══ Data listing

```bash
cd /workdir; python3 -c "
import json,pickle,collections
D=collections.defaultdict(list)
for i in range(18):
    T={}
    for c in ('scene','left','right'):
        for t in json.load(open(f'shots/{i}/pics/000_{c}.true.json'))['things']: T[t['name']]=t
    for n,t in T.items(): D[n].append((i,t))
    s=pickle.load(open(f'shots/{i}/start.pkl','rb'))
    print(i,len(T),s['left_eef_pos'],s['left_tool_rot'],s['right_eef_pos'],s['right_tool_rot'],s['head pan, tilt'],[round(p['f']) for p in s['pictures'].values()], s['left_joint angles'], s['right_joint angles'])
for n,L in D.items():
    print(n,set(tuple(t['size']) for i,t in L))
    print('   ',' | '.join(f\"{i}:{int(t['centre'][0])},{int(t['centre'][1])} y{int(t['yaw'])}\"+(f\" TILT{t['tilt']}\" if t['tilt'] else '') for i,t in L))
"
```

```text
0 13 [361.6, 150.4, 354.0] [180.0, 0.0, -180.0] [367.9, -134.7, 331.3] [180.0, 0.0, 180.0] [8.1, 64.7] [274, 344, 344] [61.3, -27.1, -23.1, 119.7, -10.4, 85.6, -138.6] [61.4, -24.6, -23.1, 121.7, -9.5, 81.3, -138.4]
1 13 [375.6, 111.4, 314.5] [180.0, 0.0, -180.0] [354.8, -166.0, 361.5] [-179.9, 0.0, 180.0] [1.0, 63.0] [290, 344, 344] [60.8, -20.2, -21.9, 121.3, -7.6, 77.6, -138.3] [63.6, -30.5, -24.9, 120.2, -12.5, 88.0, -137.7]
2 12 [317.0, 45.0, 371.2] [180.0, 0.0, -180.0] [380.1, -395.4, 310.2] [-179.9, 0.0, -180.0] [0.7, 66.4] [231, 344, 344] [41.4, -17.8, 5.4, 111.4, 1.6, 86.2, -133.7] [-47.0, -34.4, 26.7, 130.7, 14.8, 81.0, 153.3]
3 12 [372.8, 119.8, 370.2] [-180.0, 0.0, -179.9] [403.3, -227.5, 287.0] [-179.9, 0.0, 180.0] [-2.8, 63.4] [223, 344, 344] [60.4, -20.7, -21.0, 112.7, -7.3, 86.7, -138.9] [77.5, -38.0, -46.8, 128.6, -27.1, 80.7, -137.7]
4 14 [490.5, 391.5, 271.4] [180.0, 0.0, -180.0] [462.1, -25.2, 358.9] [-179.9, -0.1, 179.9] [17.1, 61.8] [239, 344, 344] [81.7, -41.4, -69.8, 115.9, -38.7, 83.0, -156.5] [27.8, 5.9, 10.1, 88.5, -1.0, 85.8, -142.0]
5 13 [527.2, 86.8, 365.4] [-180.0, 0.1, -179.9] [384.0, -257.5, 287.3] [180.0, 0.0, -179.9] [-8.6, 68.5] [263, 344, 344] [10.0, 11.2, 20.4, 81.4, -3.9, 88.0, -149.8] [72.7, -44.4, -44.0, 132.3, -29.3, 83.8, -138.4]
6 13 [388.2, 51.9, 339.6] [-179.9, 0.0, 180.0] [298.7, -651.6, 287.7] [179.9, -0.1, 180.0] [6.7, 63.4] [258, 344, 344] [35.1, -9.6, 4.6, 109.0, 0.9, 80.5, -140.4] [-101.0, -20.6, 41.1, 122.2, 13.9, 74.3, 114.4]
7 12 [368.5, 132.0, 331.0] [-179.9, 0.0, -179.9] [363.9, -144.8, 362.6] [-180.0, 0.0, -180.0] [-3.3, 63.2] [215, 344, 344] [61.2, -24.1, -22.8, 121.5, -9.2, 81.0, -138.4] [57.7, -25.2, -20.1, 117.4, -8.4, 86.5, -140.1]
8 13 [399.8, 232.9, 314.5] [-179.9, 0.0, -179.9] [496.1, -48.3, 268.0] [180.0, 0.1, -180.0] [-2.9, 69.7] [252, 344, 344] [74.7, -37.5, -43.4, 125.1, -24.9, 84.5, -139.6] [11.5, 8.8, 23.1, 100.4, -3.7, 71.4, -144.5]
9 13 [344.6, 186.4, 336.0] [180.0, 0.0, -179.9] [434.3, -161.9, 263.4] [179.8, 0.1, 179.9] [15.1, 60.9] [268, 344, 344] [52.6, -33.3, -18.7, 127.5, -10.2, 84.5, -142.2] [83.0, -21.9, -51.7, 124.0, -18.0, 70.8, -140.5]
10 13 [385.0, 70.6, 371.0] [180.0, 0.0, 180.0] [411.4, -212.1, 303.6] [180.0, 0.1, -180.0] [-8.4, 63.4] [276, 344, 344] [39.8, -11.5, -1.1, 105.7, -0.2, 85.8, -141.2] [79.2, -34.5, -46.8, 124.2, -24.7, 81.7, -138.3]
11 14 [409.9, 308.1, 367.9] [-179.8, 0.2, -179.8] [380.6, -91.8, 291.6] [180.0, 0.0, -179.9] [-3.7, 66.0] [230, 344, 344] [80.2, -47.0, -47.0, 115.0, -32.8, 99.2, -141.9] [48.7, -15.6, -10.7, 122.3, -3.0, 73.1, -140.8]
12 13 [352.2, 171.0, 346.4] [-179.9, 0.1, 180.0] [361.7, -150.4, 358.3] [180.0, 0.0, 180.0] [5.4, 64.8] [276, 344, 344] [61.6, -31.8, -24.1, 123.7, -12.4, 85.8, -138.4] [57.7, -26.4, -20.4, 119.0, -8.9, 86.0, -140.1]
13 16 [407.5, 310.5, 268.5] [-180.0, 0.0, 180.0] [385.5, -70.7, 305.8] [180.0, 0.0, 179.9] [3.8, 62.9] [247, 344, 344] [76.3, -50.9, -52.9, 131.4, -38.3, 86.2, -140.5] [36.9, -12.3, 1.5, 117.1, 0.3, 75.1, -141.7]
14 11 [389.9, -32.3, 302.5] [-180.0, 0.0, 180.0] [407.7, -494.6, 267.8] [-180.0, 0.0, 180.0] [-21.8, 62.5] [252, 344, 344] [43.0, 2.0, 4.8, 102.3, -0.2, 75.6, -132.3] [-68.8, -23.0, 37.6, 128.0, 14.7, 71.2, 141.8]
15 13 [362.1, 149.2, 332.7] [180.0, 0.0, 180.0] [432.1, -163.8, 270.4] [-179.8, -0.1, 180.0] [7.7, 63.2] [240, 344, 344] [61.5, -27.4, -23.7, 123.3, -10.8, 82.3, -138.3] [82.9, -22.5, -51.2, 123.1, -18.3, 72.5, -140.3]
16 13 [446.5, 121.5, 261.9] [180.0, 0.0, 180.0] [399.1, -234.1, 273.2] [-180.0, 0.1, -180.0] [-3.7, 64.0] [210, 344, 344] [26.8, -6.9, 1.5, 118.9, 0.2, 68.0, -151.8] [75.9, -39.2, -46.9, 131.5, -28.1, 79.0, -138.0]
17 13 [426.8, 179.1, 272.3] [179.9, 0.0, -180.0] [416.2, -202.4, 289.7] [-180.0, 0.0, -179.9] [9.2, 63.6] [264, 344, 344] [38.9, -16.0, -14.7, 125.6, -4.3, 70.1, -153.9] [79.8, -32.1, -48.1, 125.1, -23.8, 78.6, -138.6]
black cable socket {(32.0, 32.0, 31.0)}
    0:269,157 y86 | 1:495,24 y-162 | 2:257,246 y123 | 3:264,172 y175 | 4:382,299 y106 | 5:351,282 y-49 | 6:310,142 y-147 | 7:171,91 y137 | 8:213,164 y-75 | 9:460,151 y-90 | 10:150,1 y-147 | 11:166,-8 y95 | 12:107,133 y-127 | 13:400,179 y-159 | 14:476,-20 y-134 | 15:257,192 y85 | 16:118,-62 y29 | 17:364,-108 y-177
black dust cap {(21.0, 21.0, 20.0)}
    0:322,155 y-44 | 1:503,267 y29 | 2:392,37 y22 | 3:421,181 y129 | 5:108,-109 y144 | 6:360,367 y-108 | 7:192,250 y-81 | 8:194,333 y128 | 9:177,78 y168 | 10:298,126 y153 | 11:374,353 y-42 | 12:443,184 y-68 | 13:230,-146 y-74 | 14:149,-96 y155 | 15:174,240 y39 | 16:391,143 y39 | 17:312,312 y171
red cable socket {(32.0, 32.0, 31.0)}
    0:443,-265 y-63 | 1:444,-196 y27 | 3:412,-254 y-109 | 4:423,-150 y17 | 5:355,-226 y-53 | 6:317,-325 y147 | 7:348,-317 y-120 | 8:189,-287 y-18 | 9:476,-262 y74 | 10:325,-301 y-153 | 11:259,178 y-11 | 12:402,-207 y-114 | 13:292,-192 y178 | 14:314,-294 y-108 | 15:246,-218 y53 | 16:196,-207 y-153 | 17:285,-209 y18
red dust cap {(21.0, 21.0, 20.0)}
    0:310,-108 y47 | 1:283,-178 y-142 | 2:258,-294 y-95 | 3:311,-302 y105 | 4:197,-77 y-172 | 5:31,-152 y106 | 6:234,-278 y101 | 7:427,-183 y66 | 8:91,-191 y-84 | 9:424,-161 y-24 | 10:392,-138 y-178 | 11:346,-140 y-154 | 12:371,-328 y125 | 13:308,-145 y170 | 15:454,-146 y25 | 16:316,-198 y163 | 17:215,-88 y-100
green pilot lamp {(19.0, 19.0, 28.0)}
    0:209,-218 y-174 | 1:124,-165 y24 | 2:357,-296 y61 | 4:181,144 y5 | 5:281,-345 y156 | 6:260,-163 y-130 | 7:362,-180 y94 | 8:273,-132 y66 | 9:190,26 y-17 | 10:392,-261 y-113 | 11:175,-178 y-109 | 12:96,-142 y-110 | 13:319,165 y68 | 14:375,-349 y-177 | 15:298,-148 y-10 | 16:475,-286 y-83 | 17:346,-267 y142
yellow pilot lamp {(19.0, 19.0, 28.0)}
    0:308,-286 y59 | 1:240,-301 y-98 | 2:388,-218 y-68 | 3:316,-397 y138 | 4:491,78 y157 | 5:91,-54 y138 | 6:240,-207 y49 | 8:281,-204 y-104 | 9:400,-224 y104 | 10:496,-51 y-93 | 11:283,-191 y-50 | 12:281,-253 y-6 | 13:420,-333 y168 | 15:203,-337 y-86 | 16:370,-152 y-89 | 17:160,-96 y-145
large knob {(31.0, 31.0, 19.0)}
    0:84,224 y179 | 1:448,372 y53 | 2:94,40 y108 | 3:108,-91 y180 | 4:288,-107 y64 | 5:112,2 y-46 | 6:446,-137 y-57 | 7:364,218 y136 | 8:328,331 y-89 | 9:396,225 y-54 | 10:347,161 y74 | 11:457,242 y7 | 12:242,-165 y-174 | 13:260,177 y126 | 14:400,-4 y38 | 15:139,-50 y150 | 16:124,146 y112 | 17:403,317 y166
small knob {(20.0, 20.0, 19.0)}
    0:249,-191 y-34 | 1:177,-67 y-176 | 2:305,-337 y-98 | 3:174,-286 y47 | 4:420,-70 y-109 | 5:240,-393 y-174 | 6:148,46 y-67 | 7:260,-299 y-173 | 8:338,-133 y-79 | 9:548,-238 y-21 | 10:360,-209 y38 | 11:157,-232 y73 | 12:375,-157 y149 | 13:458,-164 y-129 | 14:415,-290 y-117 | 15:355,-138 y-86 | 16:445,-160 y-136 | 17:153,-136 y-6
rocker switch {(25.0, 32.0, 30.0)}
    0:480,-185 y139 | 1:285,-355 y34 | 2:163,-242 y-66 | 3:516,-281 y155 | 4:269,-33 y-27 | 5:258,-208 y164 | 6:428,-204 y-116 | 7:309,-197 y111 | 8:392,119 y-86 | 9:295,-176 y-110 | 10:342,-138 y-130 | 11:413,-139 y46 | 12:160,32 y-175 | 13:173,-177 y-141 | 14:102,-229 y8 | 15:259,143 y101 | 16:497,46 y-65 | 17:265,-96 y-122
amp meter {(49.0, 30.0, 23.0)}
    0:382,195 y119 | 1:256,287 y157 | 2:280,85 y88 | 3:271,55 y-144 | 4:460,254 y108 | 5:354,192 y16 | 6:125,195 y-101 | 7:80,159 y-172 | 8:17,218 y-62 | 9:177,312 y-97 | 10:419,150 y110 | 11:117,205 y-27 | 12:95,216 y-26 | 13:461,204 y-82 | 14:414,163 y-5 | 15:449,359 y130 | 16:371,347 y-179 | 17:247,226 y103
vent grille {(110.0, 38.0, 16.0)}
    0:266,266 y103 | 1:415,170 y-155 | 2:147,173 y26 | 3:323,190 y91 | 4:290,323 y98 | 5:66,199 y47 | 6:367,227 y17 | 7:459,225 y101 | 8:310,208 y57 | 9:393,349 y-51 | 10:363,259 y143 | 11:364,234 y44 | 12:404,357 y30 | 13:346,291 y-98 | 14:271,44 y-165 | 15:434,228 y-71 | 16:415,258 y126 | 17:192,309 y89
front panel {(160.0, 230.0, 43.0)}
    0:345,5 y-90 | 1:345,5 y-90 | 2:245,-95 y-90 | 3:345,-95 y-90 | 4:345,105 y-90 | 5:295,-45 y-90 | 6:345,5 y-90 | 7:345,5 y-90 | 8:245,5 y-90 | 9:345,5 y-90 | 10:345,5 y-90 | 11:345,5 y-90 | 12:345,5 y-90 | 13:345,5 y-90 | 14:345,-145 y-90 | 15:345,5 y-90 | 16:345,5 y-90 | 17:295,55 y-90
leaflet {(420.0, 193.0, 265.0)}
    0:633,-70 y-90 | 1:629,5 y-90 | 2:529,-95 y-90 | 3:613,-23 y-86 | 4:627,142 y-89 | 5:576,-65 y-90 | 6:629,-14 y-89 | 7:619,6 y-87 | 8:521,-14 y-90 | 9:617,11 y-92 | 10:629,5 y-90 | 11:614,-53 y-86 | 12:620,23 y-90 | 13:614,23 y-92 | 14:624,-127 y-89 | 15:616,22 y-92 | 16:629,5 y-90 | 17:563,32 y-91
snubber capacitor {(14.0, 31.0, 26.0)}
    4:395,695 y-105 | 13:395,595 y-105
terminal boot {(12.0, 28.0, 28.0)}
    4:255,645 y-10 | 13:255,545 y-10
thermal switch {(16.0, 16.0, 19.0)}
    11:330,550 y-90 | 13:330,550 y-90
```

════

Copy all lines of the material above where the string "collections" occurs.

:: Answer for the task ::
import json,pickle,collections
D=collections.defaultdict(list)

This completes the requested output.